At each of the participating Relays, volunteers made every effort to get letters signed asking local MPs, where the Relays were held, to fight back against contraband tobacco in all of its forms. Each letter was then sent to Prime Minister Harper as well as the different affected ministers (Revenue, Health, Finance, Public Safety). In total, more than 26,000 letters were sent to federal politicians, at the rate of about 1,200 letters per day, to maintain steady pressure on the elected officials.
Following this avalanche of mail, the main four parties contacted the CCS to assure the organization of their support in this fight and to answer the signatories of the letters. The CCS will send the answers from the four main parties to the signatories of the letters and makes a commitment to follow-up on the file with the affected ministers.
In five other Relays, the national office of the CCS, in collaboration with the Quebec Division, carried out a similar activity on the problems of financial support for people living with cancer and their caregivers. Marie-Hélène Dubé, well-known for her petition calling for extended medical insurance coverage for people living with cancer, joined the CCS to gather thousands of additional signatures for her petition.

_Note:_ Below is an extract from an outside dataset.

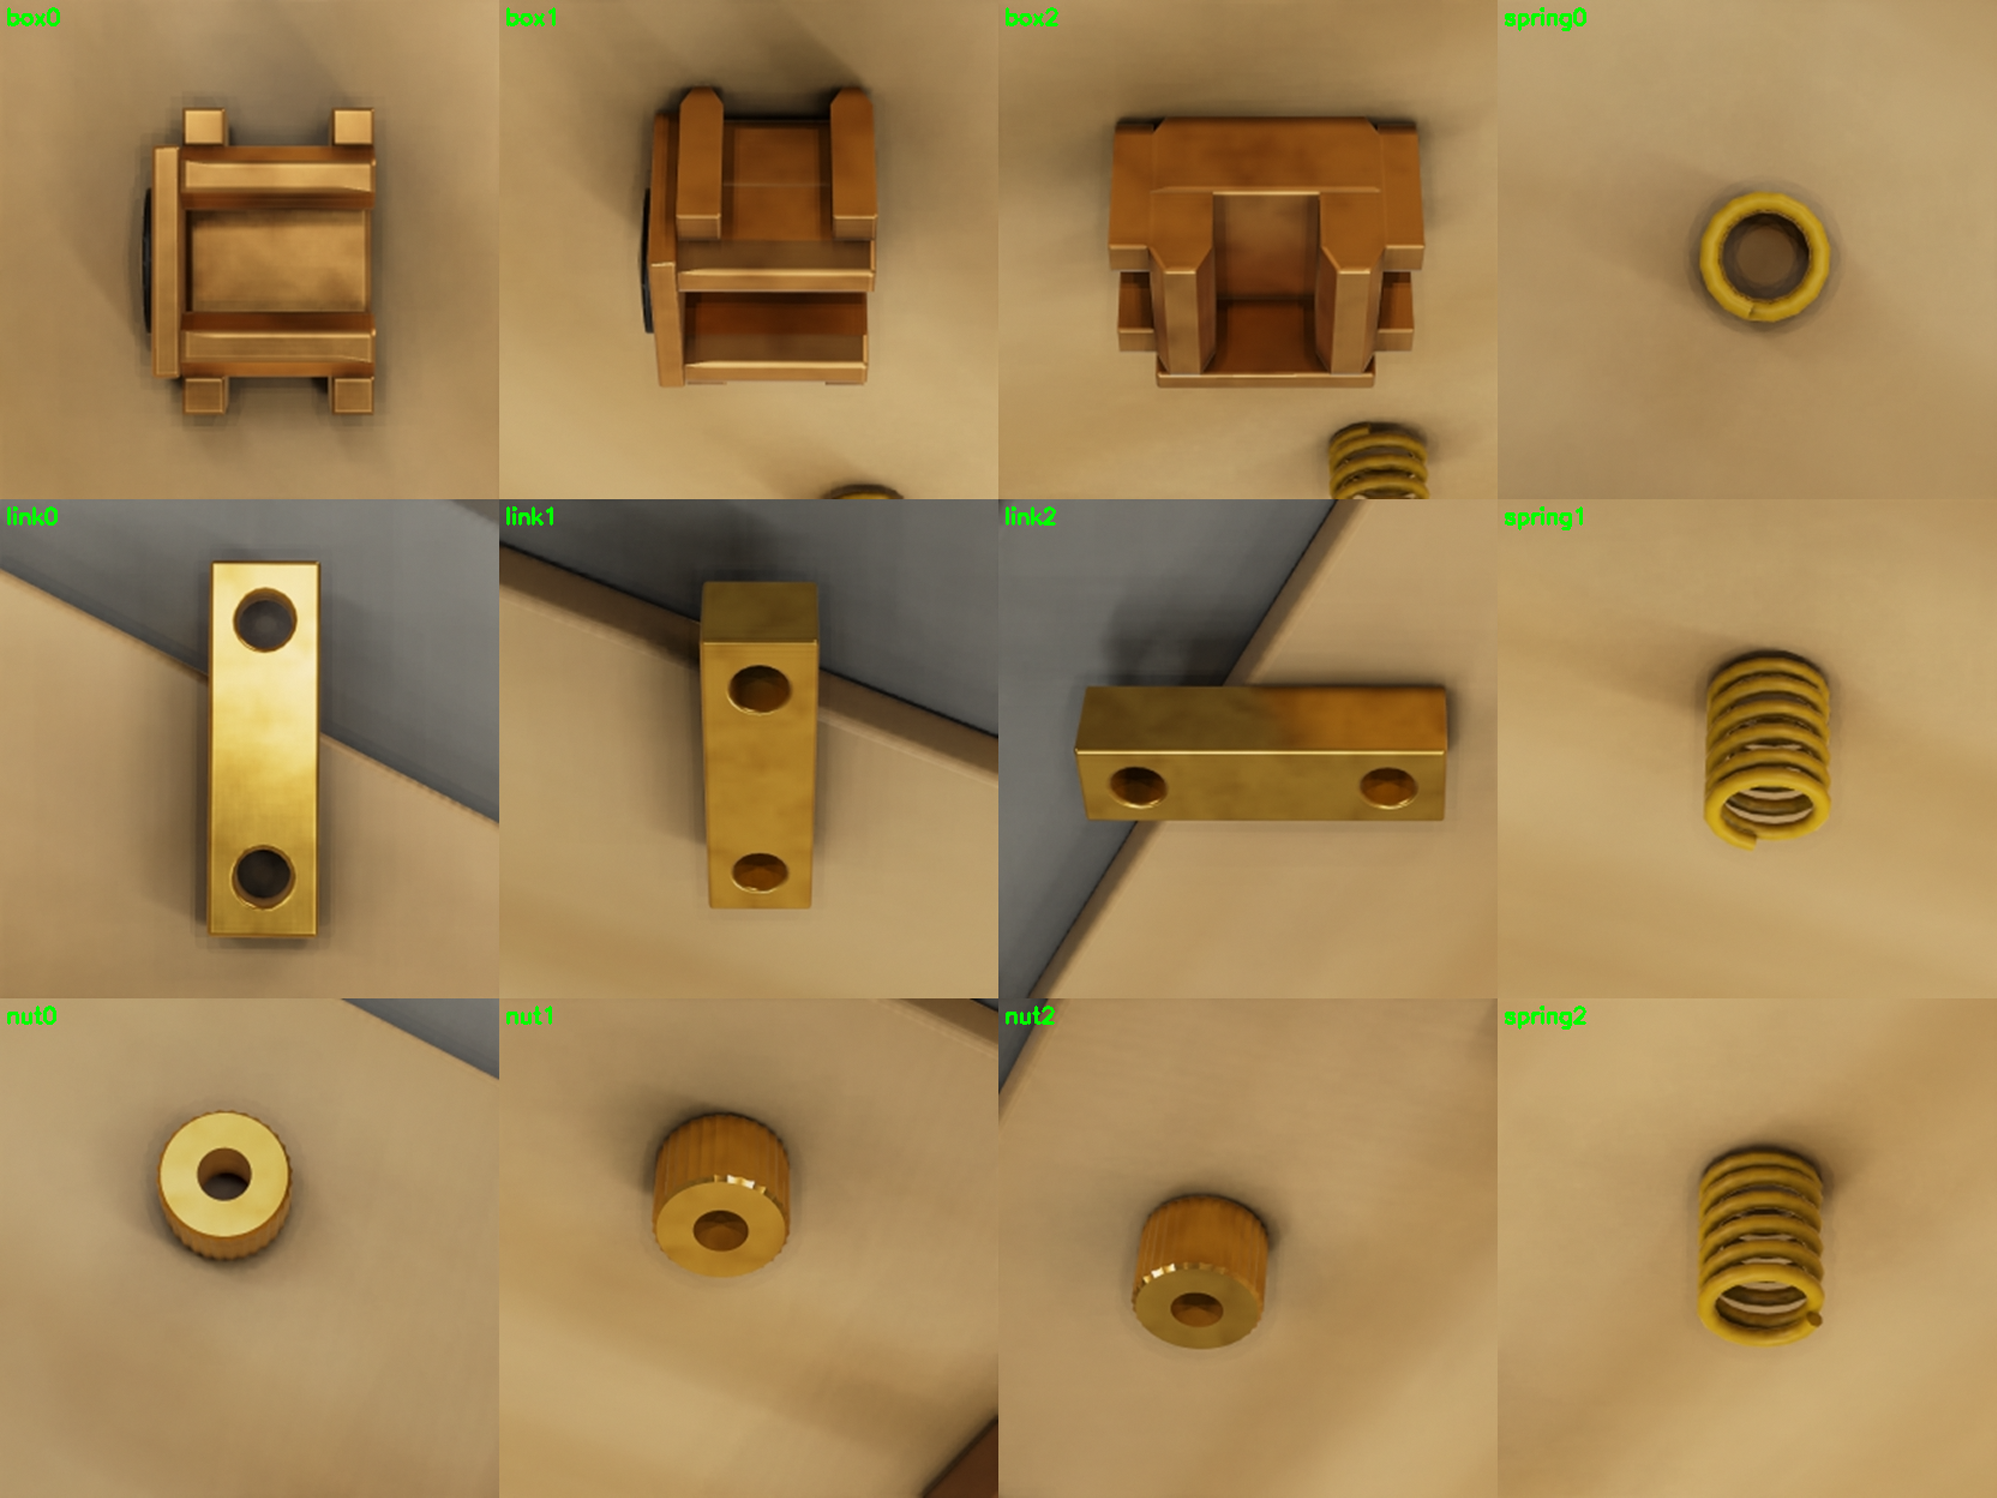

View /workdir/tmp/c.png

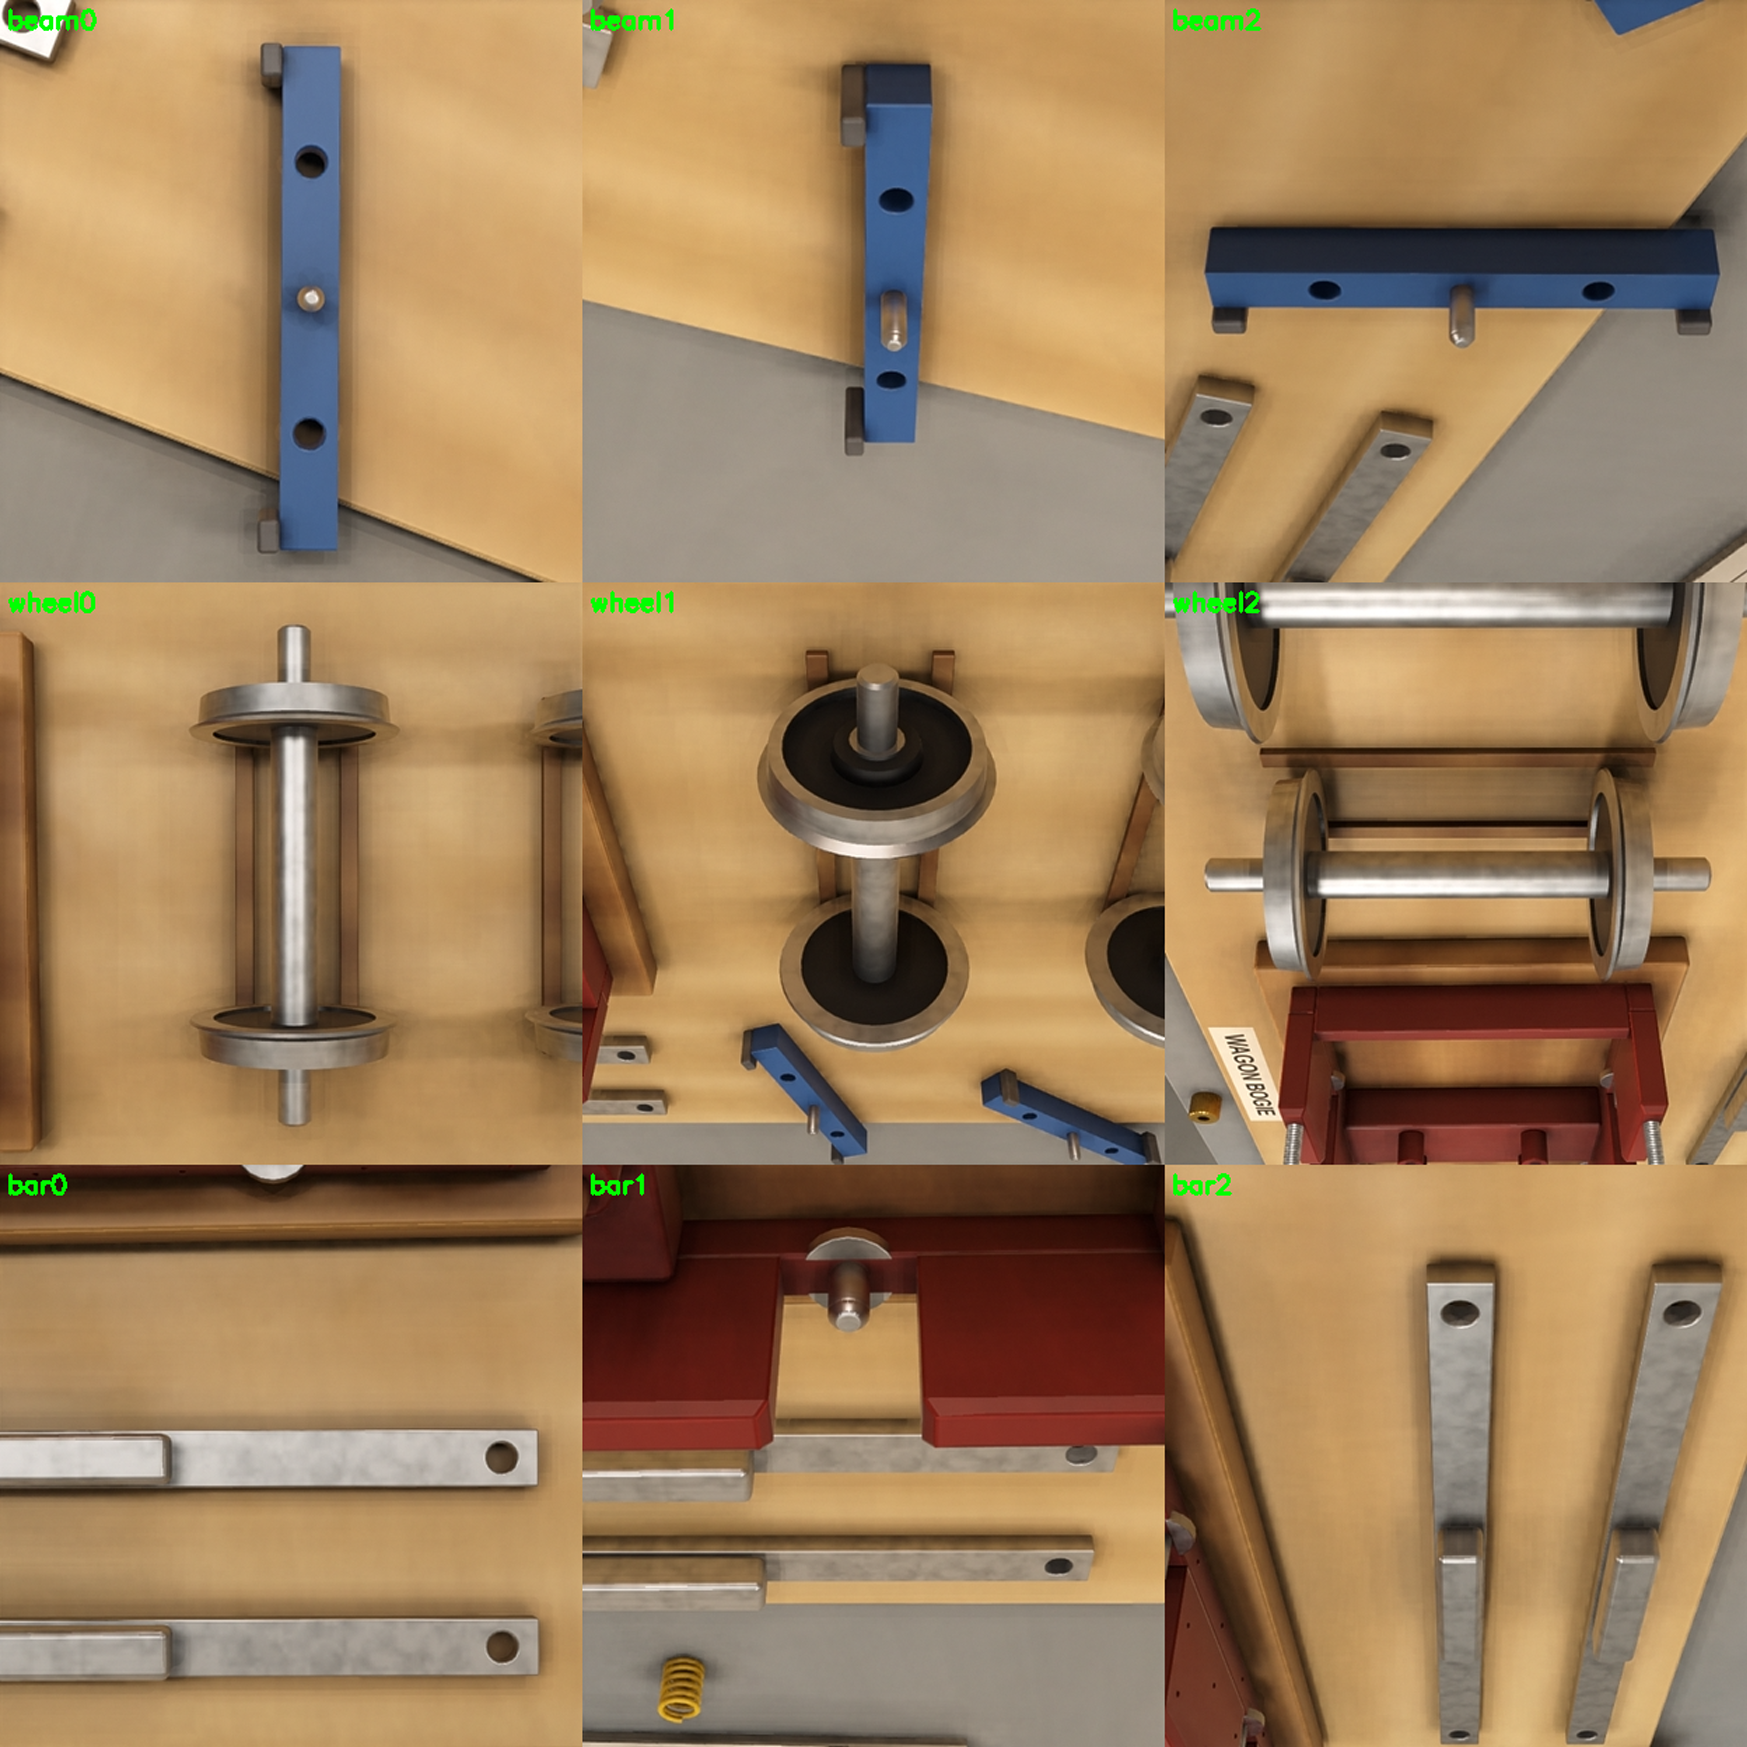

The Quebec Division is thus the first division to introduce an element as important as advocacy in the Fight Back section of the Relay For Life.
Bill 43 - A beautiful victory over tobacco manufacturers.
At the beginning of June 2009, the CCS appeared before the parliamentary committee studying Bill 43, on the recovery of healthcare costs as well as damages and interest related to smoking.
Following the committee hearings, the bill was adopted on June 18. It will allow the government to recover healthcare costs, adopt stricter regulations covering the marketing of tobacco products and invest larger amounts for the prevention of smoking. The provincial government has already expressed its willingness to institute legal proceedings for billions of dollars against the tobacco industry at the beginning of the year.